Он протянул руку, и Марш, прежде чем успела понять, что делает, ткнулась лбом в его теплую ладонь. Как кошка — та, что жила у них в коридоре и иногда приходила к Марш спать. Настоящая, живая кошка. Не лабор в синтетической шубке, подходящий для жизни в комнате.
— Неправда, — тихо повторила она. — Неправда…
Глава 10. И цветы прорастут
Утро никак не наступало. Рихард так не нервничал даже в молодости, при сдаче первых крупных проектов.
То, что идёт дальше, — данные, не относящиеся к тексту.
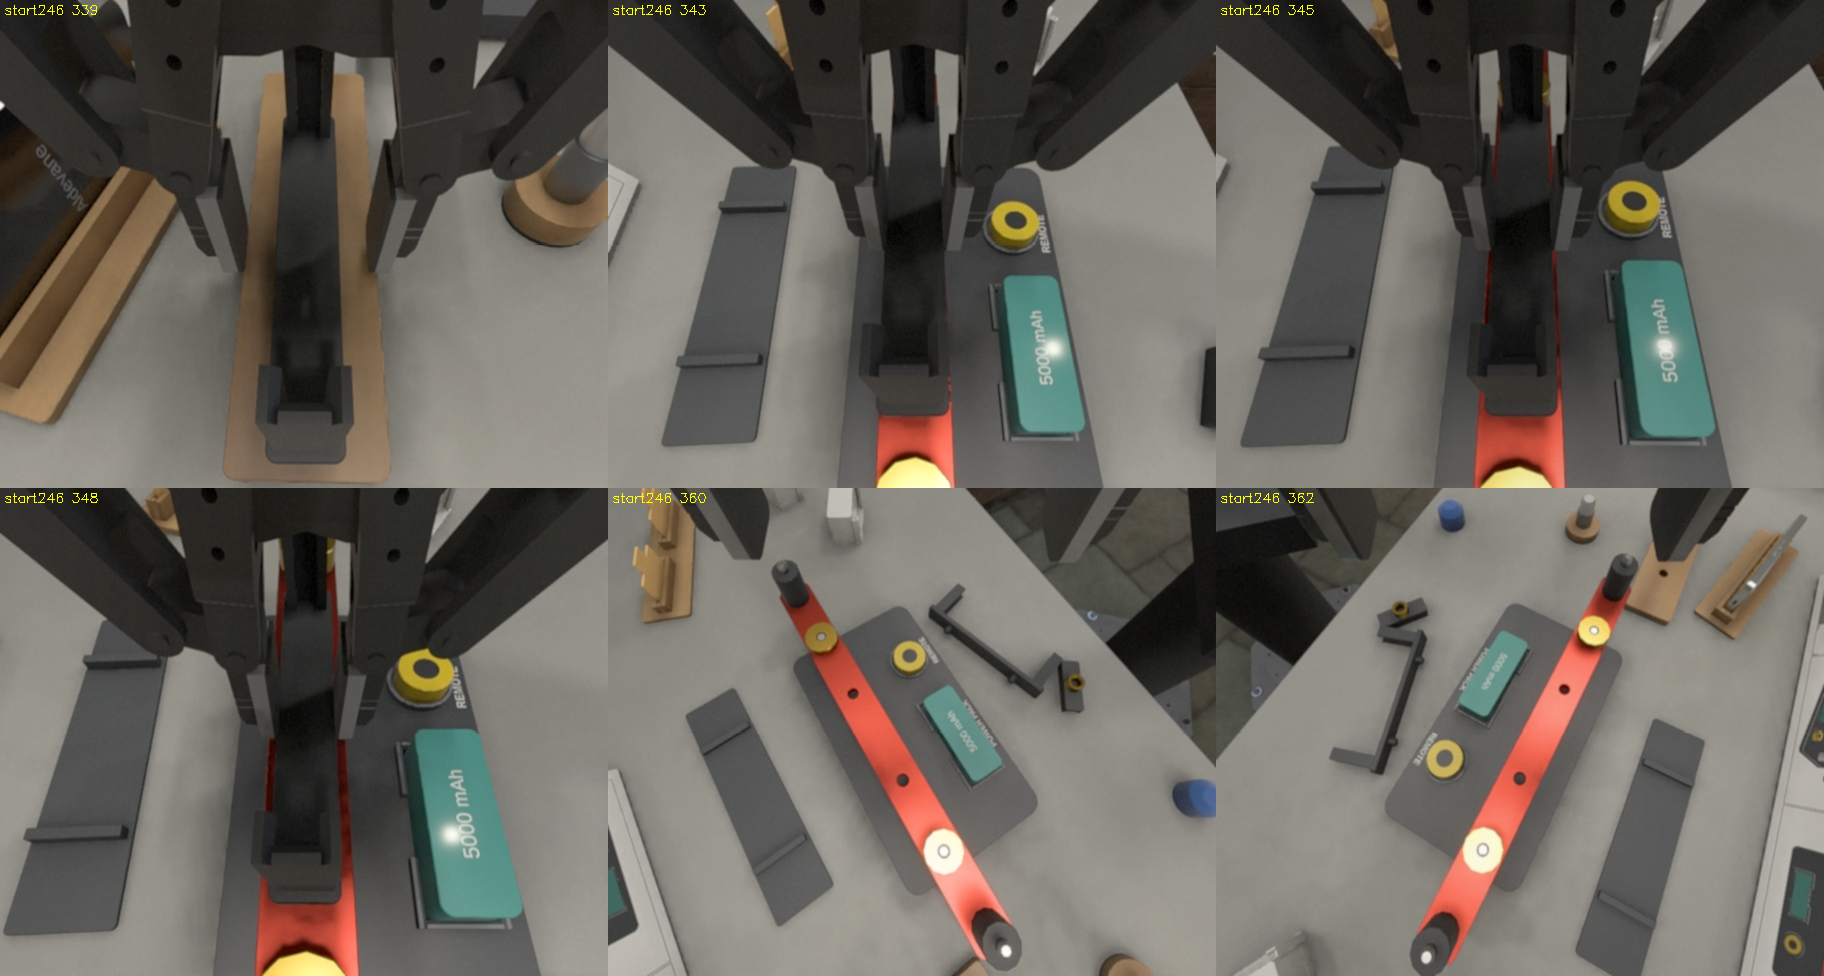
Он не помнил ни одной ночи, которая тянулась бы так бесконечно долго, застревая в горле и порах. Воздух был сухим и холодным, и его не хватало. Утро уже совсем скоро, да, наверное скоро — нет, еще целых пять часов. Поздно спать или еще нет? Какая разница, все равно уснуть не удастся.
Что если.
Что если что-то пойдет не так?
Он не мог представить, что может случиться. Серия эфиров, последний отчет, и «Сад», взрывы вокруг него, его пациенты и врачи — все они перестанут быть его проблемой.
Алкоголь и концентраты уже не проталкивали в голову эти успокаивающие мысли, а паранойя вдруг перестала приносить хоть малейшее удовольствие.